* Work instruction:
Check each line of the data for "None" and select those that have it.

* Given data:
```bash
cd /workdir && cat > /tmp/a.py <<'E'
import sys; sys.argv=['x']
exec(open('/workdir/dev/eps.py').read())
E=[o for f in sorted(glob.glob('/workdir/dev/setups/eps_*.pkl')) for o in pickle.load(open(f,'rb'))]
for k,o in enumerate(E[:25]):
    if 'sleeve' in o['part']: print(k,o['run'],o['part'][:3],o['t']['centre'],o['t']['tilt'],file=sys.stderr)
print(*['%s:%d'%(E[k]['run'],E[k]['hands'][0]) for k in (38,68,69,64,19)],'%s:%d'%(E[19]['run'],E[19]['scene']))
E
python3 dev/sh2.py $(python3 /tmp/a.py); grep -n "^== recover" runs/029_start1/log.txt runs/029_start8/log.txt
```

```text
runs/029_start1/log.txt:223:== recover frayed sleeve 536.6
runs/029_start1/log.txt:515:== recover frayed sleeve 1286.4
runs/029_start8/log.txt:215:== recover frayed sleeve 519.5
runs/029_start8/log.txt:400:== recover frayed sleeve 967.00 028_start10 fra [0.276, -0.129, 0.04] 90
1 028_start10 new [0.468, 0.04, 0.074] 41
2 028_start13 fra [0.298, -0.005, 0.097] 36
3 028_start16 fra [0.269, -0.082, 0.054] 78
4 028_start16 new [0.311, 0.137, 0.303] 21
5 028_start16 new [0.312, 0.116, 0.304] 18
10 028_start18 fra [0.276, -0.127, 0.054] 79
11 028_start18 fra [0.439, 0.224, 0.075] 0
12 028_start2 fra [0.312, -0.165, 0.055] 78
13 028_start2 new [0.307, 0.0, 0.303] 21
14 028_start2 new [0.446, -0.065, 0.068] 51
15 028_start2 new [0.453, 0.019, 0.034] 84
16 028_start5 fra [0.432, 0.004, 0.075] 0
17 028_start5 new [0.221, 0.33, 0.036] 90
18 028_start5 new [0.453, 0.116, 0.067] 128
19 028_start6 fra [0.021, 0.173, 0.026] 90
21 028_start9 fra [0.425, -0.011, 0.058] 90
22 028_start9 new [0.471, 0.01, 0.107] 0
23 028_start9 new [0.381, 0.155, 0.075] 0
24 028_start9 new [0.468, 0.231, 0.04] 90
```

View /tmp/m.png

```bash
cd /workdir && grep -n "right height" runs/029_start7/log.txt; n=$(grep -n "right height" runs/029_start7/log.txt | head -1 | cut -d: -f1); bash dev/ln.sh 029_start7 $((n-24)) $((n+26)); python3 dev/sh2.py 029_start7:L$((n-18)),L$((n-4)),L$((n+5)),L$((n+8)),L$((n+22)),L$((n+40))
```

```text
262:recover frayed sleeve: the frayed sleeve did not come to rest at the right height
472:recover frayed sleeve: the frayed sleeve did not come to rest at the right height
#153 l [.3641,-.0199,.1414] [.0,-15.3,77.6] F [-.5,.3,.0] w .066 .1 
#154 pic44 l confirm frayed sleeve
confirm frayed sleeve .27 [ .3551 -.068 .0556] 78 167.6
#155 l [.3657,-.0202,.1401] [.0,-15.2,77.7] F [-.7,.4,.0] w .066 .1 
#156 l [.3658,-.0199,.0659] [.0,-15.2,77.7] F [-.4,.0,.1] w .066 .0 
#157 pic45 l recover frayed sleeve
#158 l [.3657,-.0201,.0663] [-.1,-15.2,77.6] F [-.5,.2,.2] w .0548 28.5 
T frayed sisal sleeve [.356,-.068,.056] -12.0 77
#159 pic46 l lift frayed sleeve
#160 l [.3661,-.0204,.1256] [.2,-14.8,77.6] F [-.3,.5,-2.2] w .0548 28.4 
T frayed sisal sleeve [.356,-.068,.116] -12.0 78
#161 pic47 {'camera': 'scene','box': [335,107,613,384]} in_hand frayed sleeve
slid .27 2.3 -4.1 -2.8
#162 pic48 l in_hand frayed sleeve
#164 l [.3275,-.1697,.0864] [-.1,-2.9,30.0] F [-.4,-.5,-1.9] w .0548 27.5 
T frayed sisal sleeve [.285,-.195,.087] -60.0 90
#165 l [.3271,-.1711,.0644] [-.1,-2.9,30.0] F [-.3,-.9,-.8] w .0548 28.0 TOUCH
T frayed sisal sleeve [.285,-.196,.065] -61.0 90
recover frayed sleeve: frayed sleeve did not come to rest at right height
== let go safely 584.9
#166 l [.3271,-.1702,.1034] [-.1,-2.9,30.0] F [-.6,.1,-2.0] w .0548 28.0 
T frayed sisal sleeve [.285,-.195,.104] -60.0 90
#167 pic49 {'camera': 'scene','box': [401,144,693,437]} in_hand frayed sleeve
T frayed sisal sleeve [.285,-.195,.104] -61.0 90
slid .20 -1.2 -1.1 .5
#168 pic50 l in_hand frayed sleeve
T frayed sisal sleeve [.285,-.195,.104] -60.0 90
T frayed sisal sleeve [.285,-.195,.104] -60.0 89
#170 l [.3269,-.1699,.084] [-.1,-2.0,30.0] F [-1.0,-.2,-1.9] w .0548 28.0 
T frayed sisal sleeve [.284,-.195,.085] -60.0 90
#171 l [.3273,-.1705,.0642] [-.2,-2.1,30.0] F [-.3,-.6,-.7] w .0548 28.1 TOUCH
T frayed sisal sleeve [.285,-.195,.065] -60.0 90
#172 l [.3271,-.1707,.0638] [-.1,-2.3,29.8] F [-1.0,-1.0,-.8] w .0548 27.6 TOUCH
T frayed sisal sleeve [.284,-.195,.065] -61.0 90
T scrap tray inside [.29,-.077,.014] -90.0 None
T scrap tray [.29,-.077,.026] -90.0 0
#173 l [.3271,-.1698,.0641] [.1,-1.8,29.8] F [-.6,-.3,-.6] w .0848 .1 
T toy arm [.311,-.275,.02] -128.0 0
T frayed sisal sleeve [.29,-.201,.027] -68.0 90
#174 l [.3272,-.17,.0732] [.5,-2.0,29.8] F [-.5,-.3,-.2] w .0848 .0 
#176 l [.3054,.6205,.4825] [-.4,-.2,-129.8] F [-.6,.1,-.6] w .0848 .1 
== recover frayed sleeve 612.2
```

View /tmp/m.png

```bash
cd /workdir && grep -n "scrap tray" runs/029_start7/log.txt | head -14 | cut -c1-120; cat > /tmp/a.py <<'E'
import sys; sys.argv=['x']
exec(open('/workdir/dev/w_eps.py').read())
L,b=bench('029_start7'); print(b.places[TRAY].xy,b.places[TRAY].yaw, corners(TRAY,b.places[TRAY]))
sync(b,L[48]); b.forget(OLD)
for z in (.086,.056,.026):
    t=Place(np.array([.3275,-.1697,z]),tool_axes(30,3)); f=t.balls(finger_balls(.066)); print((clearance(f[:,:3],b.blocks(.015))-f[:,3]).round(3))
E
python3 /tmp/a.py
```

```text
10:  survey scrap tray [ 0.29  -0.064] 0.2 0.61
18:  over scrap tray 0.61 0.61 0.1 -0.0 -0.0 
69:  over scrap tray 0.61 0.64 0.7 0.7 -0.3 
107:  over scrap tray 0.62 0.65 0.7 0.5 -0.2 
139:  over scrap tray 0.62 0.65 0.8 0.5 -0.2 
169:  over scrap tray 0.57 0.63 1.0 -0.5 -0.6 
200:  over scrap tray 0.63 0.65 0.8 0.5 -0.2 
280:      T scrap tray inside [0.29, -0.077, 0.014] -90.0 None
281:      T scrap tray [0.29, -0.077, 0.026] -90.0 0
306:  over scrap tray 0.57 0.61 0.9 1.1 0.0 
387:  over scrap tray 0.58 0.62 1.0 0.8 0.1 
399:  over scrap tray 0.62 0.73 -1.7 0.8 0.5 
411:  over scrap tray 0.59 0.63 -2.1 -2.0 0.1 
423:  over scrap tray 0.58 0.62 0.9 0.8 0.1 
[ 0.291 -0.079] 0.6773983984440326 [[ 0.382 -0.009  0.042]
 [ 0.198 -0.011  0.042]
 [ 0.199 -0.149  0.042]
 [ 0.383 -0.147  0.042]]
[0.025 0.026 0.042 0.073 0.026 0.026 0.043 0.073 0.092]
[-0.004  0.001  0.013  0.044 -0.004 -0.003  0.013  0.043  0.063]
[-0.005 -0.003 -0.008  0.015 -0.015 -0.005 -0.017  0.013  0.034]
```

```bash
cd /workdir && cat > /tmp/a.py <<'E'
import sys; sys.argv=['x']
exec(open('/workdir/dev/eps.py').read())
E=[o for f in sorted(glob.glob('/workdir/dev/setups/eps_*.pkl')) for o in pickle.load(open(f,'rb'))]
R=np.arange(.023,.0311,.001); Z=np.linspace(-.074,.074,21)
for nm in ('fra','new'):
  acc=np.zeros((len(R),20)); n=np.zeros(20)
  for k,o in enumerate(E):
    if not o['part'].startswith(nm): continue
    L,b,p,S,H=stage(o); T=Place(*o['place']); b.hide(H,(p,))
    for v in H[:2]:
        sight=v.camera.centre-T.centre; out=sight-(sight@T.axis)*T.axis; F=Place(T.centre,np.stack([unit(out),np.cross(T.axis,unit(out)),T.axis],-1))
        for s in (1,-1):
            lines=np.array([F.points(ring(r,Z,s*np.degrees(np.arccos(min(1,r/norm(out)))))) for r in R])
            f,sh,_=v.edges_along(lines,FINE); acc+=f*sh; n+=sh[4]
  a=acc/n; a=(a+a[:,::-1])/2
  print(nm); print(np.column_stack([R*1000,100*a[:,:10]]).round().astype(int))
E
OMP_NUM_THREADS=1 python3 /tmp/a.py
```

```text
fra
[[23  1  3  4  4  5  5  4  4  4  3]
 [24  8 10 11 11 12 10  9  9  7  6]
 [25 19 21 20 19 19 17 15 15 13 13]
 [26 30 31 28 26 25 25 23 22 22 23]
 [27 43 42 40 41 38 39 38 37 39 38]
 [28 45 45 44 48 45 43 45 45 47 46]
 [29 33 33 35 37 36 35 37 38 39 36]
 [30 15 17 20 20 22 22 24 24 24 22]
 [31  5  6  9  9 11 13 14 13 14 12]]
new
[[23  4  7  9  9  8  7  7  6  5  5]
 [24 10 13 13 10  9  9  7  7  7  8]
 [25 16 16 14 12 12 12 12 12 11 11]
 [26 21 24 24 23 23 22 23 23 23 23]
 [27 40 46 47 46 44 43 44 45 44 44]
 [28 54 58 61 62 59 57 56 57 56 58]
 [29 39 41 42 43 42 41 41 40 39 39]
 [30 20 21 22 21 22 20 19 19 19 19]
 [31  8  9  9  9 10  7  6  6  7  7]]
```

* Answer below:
T scrap tray inside [.29,-.077,.014] -90.0 None
280:      T scrap tray inside [0.29, -0.077, 0.014] -90.0 None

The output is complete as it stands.